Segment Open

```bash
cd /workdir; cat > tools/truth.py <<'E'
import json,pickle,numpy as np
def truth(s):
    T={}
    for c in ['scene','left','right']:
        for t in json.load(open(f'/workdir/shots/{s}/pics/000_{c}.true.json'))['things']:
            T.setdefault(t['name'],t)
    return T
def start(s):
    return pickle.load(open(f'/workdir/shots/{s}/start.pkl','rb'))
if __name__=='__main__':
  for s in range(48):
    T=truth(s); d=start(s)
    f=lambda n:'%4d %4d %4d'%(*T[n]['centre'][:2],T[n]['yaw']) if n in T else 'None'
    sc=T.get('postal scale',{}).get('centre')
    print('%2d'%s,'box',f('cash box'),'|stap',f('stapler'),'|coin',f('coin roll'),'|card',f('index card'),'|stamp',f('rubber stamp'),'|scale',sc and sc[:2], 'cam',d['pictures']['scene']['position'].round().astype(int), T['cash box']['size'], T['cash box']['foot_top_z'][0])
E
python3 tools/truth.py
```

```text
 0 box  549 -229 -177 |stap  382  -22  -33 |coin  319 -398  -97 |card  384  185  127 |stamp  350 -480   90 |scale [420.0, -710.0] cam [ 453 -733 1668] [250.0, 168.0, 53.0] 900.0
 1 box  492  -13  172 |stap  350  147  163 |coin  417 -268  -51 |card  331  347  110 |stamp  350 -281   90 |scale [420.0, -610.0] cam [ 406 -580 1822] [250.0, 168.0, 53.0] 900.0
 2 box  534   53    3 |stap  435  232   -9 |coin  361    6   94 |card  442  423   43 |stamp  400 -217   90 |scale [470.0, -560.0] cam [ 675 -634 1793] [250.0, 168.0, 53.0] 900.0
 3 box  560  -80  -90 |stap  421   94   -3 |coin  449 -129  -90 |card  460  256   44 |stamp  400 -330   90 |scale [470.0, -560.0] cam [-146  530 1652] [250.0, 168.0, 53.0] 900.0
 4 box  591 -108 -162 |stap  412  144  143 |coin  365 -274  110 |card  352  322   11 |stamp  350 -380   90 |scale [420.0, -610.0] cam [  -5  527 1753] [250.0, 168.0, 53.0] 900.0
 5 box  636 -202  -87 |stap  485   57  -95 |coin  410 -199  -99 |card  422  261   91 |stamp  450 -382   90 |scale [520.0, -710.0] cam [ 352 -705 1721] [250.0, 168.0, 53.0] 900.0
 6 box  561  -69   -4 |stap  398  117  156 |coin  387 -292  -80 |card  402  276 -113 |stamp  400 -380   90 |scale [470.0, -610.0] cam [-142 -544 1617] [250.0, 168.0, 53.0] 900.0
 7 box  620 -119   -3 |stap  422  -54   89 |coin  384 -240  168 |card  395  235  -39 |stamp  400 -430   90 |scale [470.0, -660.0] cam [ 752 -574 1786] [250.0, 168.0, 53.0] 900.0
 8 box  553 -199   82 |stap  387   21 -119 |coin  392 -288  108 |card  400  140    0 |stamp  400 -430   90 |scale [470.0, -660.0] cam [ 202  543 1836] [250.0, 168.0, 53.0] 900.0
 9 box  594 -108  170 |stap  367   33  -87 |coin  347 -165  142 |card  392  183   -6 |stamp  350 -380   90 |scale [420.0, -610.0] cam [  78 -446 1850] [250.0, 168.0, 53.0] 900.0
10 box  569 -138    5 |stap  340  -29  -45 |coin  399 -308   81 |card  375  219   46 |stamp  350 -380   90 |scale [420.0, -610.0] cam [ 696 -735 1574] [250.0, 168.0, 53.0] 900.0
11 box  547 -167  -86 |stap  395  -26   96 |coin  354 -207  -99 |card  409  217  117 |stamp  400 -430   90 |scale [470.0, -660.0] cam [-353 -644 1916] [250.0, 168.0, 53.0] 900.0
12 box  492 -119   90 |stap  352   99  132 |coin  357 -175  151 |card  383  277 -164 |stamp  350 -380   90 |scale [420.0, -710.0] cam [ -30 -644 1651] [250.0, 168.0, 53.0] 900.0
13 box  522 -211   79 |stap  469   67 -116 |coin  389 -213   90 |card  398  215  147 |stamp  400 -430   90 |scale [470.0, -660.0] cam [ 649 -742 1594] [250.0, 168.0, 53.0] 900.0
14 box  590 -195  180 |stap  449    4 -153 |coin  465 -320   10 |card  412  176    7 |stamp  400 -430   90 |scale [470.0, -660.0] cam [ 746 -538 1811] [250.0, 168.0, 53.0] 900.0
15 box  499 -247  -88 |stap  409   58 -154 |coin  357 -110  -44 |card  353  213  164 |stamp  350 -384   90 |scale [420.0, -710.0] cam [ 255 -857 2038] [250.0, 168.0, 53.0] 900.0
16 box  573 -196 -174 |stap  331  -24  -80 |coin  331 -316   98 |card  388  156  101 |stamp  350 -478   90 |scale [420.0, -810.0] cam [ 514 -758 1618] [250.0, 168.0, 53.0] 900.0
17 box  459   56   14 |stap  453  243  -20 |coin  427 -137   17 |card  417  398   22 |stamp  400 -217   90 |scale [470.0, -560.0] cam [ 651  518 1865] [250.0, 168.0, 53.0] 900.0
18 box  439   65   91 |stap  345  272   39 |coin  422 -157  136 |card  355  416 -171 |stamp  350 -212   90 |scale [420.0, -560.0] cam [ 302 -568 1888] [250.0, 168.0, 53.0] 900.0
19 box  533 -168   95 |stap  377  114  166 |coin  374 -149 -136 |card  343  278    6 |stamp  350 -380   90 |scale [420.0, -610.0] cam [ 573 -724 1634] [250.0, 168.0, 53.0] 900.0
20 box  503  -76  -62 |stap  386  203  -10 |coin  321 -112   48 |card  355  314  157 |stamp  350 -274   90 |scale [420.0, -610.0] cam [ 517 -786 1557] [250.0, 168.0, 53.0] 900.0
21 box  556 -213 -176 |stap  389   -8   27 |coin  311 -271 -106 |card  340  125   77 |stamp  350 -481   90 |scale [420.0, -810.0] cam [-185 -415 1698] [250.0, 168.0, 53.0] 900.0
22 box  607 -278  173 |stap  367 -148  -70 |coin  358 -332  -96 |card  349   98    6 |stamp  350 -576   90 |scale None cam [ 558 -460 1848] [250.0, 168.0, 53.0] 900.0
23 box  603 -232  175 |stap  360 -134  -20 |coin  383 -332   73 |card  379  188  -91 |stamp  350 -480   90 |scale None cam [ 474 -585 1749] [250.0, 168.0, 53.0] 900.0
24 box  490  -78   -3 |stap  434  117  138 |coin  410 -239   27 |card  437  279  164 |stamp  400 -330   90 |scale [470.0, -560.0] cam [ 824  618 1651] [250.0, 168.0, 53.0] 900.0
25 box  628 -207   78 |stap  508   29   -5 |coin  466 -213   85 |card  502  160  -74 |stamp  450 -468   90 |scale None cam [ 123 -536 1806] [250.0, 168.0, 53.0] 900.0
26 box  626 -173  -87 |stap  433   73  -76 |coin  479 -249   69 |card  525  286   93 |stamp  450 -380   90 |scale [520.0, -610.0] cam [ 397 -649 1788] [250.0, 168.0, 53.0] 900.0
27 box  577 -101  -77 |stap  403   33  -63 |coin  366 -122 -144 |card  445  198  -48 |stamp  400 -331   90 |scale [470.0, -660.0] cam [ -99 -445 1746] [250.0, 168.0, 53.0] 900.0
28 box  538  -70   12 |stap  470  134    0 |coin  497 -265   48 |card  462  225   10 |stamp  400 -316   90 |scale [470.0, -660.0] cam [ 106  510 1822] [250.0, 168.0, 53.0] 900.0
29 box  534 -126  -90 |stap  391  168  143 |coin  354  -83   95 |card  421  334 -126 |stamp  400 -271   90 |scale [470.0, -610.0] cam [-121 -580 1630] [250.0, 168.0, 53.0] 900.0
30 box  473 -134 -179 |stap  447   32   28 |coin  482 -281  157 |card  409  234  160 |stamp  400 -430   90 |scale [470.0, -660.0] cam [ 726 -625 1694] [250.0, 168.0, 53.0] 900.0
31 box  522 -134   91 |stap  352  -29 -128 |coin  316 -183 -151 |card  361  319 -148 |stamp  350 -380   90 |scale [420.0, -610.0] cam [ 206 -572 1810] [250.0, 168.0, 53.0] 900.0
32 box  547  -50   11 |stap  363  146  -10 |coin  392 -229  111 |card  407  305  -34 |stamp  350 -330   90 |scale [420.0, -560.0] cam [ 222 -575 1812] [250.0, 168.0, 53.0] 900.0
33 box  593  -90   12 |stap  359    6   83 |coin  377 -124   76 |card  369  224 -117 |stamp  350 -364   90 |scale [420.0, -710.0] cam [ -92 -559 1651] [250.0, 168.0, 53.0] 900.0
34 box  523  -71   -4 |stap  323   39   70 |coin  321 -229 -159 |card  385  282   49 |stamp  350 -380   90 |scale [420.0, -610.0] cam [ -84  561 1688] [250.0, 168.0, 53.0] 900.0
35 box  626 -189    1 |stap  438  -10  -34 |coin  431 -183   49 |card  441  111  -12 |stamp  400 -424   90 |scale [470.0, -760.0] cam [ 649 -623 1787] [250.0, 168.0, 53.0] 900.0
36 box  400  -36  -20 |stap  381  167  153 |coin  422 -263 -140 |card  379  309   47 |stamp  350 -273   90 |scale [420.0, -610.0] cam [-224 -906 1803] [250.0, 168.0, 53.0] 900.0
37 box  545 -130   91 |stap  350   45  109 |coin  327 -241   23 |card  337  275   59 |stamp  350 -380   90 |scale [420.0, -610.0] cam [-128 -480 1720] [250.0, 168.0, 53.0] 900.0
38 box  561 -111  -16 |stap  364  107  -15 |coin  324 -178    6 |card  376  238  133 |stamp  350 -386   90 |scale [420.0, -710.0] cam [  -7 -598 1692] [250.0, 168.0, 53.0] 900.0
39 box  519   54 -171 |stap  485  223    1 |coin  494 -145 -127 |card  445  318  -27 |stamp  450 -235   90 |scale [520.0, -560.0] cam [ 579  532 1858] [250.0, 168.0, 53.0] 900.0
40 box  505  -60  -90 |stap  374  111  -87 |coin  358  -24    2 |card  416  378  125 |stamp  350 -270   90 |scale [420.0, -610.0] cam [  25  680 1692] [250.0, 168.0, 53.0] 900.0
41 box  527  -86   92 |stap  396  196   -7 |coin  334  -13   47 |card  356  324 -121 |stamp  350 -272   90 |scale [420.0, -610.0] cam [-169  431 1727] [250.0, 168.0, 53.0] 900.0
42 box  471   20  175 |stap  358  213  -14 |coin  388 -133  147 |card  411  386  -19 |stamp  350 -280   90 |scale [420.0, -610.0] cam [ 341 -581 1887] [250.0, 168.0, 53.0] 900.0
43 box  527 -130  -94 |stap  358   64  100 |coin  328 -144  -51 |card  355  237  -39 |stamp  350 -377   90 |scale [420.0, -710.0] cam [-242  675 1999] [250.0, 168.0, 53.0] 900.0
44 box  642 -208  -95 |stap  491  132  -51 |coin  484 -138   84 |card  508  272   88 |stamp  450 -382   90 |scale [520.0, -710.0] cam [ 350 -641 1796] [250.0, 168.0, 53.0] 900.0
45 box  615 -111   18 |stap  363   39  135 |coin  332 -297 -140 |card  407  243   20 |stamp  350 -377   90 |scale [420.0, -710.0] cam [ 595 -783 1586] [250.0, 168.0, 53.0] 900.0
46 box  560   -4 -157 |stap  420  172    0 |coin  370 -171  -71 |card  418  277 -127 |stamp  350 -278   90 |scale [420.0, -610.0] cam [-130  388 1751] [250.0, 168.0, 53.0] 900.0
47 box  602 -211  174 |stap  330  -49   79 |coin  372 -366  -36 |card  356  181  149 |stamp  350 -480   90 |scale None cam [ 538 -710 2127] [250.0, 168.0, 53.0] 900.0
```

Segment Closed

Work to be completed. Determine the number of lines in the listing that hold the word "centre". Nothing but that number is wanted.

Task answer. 2